- The β-secretase inhibitor verubecestat was associated with potential worsening of cognition when used to treat prodromal Alzheimer’s disease.
Why this matters
- Unmet medical need for interventions to slow/halt disease progression.
- Trial stopped early for futility.
- Estimated mean change at week 104 in Clinical Dementia Rating Scale–Sum of Boxes (CDRS-SB) score:
- 1.58 with placebo,
- 1.65 with 12 mg (P=.67 vs placebo), and
- 2.02 with 40 mg (P=.01 vs placebo).
- Estimated rate of progression to Alzheimer’s disease dementia (per 100 patient-years):
- 19.3 events with placebo,
- 24.5 events with 12 mg, and
- 25.5 events with 40 mg (HR vs placebo, 1.38; 97.51% CI, 1.07-1.79).
- Verubecestat groups had more rash/dermatitis/urticaria (19.9% and 20.9% vs 12.8%), sleep disturbance (7.9% and 9.1% vs 4.5%).
- Findings similar in interim analysis of EARLY phase 2b/3 randomized controlled trial of atabecestat among 557 patients with preclinical Alzheimer’s disease.
- In an editorial, David S. Knopman, MD, writes, “The dissociation between Aβ lowering and cognitive benefits with both BACE-1 inhibition and antiamyloid antibody therapy is troubling.

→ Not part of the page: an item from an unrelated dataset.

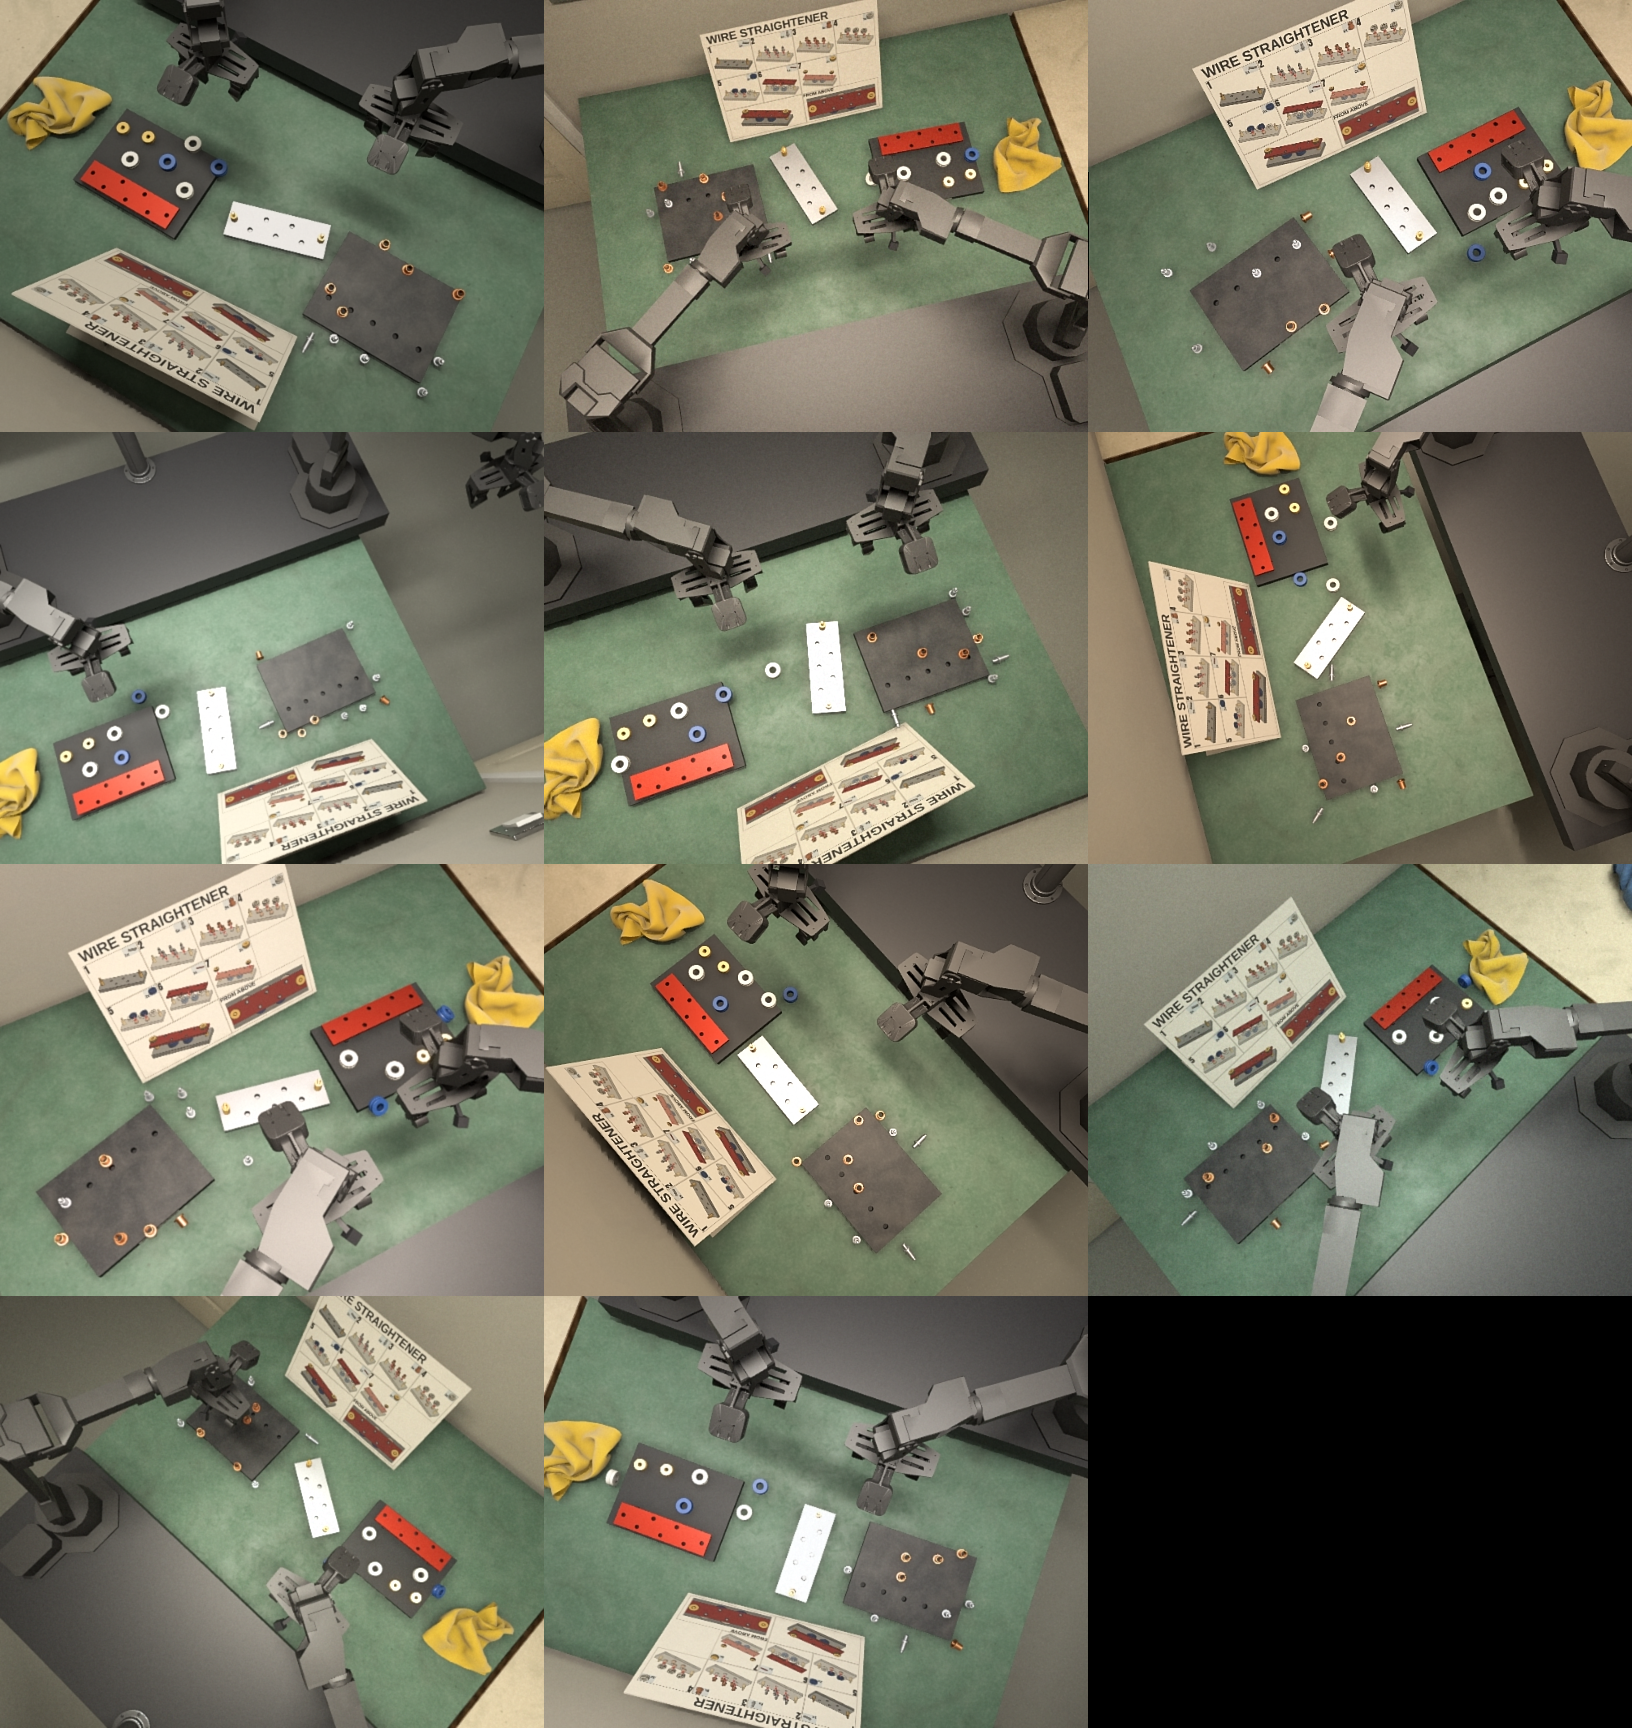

To be blunt, Aβ lowering seems to be an ineffective approach, and it is time to focus on other targets to move therapeutics for Alzheimer’s disease forward.”
- Phase 3 randomized controlled trial among 1454 patients having memory impairment and elevated brain amyloid levels, but not meeting case definition of dementia (APECS trial).
- Randomization: verubecestat (12 or 40 mg daily) vs placebo.
- Main outcome: change in CDRS-SB score.
- Funding: Merck & Co., Inc., Kenilworth, NJ, USA.
- Lack of active comparator.
- Few patients in cerebrospinal fluid biomarker study.